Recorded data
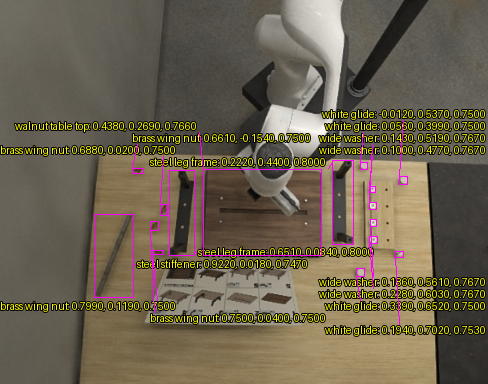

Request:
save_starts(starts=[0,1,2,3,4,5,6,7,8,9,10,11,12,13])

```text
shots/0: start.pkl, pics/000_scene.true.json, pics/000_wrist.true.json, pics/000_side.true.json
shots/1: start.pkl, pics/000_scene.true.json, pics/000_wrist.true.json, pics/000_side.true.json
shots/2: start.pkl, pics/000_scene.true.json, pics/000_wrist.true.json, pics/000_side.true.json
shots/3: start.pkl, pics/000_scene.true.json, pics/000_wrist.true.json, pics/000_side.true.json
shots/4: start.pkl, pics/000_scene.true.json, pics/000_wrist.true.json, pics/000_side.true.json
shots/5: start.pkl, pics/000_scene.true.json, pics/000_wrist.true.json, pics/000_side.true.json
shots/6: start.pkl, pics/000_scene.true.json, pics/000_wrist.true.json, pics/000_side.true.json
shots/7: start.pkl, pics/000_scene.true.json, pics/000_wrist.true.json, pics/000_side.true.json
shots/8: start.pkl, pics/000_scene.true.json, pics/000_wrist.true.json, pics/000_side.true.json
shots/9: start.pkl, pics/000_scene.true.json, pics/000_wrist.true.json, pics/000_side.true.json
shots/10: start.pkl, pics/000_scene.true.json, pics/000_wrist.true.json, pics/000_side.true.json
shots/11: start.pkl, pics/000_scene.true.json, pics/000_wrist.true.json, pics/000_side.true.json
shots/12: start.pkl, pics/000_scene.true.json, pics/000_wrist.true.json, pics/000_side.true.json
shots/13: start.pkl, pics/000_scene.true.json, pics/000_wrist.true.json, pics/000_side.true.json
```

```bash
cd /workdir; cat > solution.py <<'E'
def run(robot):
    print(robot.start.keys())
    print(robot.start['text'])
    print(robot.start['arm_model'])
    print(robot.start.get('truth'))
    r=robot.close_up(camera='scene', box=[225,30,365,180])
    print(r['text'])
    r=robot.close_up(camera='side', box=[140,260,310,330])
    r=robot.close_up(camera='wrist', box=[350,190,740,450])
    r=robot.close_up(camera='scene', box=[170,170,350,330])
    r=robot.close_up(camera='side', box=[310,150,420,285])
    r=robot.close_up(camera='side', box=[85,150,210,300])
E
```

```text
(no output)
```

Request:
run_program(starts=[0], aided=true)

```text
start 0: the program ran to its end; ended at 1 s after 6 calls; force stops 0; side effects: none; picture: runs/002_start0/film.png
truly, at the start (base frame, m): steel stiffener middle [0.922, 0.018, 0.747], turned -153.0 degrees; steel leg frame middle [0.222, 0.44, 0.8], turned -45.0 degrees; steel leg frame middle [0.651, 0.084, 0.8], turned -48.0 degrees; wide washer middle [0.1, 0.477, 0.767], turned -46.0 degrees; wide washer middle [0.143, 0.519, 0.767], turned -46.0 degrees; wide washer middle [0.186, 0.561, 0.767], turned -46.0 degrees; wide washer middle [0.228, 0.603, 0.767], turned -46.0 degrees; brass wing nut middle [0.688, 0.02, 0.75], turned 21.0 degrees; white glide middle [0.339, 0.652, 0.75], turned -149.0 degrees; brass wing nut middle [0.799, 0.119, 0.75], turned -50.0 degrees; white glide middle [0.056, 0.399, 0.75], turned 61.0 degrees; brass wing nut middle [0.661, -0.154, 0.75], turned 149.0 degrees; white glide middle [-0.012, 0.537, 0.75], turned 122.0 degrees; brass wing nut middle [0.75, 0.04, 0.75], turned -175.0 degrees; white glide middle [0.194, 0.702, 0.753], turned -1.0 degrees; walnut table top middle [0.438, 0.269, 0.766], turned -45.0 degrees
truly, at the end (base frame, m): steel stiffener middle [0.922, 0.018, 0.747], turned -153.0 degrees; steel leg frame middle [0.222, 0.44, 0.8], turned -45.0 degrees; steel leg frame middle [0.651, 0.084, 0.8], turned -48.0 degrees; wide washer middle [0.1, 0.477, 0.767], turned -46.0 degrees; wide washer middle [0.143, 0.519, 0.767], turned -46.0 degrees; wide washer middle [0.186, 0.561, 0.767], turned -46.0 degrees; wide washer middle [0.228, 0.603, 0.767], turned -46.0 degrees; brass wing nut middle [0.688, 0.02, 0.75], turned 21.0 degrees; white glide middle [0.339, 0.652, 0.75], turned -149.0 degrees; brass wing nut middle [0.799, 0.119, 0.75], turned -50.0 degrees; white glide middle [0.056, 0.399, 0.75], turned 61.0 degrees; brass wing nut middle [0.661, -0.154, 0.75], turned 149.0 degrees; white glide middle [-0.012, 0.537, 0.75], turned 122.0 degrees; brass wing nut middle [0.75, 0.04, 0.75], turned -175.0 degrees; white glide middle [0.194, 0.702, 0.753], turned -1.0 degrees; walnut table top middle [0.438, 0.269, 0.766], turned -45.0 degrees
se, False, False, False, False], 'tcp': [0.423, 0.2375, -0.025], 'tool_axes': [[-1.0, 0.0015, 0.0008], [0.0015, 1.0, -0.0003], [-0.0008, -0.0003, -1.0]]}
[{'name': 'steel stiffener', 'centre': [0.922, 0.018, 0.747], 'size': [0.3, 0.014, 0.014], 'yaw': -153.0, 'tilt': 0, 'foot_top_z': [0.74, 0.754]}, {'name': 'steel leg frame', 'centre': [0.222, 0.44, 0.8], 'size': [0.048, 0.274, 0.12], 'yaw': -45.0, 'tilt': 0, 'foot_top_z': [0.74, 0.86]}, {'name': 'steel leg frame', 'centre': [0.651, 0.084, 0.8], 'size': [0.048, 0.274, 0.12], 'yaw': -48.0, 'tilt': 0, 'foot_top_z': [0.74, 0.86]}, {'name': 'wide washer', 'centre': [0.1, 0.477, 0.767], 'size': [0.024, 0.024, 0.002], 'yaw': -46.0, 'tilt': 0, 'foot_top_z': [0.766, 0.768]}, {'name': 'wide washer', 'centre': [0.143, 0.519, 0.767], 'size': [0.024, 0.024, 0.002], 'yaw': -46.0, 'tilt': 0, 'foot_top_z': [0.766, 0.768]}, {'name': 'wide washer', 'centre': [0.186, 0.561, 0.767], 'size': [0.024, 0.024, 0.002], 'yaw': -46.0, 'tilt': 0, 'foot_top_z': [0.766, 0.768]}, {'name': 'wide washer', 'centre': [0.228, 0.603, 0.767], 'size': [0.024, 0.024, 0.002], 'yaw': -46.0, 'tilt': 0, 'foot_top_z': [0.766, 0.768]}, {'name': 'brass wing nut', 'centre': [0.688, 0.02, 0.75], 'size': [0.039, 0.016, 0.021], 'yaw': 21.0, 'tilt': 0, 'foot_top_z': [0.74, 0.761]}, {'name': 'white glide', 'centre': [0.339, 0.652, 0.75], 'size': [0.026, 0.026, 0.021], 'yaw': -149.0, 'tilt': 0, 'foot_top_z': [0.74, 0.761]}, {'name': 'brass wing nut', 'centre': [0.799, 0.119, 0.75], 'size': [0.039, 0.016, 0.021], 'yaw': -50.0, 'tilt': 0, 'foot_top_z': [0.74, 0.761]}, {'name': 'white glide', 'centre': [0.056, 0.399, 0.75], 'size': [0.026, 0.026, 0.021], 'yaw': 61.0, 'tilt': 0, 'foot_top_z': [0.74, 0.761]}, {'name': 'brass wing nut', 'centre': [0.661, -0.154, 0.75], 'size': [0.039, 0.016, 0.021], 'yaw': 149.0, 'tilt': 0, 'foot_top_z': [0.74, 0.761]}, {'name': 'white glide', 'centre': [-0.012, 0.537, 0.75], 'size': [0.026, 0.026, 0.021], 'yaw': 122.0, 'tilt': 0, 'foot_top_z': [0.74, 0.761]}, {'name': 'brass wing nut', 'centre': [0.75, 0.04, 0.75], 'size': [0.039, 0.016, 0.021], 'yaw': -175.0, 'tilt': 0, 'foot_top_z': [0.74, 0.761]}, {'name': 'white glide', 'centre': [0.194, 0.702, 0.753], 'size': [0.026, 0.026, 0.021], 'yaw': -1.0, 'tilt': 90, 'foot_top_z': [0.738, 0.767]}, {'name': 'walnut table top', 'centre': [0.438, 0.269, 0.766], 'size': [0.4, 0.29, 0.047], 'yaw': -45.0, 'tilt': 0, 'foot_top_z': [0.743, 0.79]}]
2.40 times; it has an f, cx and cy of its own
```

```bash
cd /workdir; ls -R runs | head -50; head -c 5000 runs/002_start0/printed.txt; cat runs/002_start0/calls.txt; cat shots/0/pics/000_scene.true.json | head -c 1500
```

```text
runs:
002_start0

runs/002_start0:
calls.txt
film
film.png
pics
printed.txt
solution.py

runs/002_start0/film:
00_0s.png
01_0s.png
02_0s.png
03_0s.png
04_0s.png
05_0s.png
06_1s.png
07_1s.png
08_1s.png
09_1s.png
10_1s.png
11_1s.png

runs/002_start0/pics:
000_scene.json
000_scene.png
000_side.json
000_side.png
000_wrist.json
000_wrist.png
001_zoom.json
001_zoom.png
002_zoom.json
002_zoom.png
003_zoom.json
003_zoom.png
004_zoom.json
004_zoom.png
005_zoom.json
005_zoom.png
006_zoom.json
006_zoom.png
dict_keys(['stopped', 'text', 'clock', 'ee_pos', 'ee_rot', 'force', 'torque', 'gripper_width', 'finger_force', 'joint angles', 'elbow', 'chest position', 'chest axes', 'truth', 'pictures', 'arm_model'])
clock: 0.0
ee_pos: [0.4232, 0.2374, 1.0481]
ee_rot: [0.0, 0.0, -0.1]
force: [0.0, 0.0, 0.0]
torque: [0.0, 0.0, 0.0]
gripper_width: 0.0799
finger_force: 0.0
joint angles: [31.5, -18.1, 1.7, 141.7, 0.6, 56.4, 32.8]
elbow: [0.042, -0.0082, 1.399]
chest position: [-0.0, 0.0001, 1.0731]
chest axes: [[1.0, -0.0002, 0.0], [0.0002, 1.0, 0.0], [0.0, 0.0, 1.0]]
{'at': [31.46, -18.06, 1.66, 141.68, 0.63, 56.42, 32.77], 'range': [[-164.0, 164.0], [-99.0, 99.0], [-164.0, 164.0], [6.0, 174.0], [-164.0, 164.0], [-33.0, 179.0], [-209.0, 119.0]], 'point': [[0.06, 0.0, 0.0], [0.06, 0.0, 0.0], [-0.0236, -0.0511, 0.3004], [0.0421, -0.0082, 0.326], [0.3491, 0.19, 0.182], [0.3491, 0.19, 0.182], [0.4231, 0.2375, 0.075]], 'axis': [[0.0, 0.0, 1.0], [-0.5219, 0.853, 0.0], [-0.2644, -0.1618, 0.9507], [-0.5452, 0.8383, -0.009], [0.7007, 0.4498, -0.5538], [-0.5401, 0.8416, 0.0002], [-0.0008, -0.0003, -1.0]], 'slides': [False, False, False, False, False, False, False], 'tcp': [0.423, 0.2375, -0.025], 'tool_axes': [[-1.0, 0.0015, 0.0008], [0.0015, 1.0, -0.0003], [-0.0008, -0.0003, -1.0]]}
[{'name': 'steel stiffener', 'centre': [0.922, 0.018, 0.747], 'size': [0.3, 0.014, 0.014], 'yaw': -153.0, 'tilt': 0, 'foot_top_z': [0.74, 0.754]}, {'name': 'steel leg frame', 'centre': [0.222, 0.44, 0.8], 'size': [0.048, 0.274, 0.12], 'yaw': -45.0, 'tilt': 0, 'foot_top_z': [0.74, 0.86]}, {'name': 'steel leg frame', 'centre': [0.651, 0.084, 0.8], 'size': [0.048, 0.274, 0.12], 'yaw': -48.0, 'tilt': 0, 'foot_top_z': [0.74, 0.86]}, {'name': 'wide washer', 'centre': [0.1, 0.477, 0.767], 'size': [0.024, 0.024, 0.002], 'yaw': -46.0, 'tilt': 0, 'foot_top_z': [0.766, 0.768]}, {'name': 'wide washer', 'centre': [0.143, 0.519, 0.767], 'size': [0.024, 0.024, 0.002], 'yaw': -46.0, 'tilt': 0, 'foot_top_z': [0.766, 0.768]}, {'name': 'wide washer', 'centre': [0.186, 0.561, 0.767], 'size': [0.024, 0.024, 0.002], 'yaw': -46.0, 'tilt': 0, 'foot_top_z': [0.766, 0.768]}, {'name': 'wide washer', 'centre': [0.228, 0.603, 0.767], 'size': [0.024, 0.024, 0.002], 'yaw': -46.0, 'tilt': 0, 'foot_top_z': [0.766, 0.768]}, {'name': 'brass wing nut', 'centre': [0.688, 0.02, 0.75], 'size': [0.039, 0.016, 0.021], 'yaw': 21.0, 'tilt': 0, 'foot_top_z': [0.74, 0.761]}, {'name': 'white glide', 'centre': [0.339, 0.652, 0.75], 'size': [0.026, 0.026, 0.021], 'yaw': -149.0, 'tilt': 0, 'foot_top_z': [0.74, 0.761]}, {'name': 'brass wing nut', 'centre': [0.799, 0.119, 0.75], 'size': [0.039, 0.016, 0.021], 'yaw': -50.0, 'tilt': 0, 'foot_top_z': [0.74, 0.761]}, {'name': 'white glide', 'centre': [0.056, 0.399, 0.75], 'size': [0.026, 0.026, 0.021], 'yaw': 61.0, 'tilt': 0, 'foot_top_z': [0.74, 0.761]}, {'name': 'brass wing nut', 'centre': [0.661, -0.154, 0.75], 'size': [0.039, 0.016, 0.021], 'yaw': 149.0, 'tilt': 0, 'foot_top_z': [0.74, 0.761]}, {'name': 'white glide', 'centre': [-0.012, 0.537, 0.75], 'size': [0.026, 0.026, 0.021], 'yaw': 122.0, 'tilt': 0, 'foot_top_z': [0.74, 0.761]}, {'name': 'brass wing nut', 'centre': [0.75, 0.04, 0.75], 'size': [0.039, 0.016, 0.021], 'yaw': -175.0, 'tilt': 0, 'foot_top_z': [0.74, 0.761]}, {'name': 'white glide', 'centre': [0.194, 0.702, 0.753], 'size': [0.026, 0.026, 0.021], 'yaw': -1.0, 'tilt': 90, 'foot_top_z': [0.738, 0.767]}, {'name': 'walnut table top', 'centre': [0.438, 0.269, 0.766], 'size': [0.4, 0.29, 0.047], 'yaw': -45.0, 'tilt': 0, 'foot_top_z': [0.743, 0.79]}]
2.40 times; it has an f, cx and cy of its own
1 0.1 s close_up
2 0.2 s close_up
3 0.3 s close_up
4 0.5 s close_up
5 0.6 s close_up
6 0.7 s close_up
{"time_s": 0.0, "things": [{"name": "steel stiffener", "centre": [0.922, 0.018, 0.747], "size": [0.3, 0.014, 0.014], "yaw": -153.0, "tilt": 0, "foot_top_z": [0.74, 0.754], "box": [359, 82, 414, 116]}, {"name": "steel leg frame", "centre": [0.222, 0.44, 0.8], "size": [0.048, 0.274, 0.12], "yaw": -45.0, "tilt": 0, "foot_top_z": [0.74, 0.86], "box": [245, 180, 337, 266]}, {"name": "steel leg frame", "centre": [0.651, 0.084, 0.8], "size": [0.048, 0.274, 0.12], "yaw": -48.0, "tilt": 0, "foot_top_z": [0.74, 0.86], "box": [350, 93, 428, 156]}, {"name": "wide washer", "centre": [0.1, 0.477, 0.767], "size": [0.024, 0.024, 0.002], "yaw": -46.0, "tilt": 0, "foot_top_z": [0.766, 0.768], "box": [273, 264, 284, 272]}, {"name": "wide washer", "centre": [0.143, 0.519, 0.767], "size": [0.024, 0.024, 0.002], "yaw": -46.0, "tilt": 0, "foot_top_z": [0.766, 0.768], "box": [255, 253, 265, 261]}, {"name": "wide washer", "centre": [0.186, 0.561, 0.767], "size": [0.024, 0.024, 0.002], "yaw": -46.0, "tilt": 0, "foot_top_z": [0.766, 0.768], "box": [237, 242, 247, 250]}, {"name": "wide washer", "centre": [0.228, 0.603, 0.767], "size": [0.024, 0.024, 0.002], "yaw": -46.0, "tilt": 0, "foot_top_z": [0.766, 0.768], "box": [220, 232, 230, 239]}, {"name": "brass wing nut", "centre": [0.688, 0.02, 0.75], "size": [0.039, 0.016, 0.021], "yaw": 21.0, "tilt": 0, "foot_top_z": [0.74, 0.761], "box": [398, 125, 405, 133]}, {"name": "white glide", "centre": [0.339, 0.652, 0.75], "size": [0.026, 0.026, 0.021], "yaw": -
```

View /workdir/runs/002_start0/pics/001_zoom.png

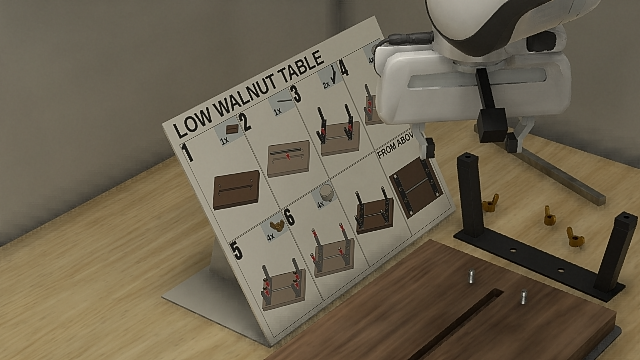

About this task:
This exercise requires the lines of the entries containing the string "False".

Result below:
se, False, False, False, False], 'tcp': [0.423, 0.2375, -0.025], 'tool_axes': [[-1.0, 0.0015, 0.0008], [0.0015, 1.0, -0.0003], [-0.0008, -0.0003, -1.0]]}
{'at': [31.46, -18.06, 1.66, 141.68, 0.63, 56.42, 32.77], 'range': [[-164.0, 164.0], [-99.0, 99.0], [-164.0, 164.0], [6.0, 174.0], [-164.0, 164.0], [-33.0, 179.0], [-209.0, 119.0]], 'point': [[0.06, 0.0, 0.0], [0.06, 0.0, 0.0], [-0.0236, -0.0511, 0.3004], [0.0421, -0.0082, 0.326], [0.3491, 0.19, 0.182], [0.3491, 0.19, 0.182], [0.4231, 0.2375, 0.075]], 'axis': [[0.0, 0.0, 1.0], [-0.5219, 0.853, 0.0], [-0.2644, -0.1618, 0.9507], [-0.5452, 0.8383, -0.009], [0.7007, 0.4498, -0.5538], [-0.5401, 0.8416, 0.0002], [-0.0008, -0.0003, -1.0]], 'slides': [False, False, False, False, False, False, False], 'tcp': [0.423, 0.2375, -0.025], 'tool_axes': [[-1.0, 0.0015, 0.0008], [0.0015, 1.0, -0.0003], [-0.0008, -0.0003, -1.0]]}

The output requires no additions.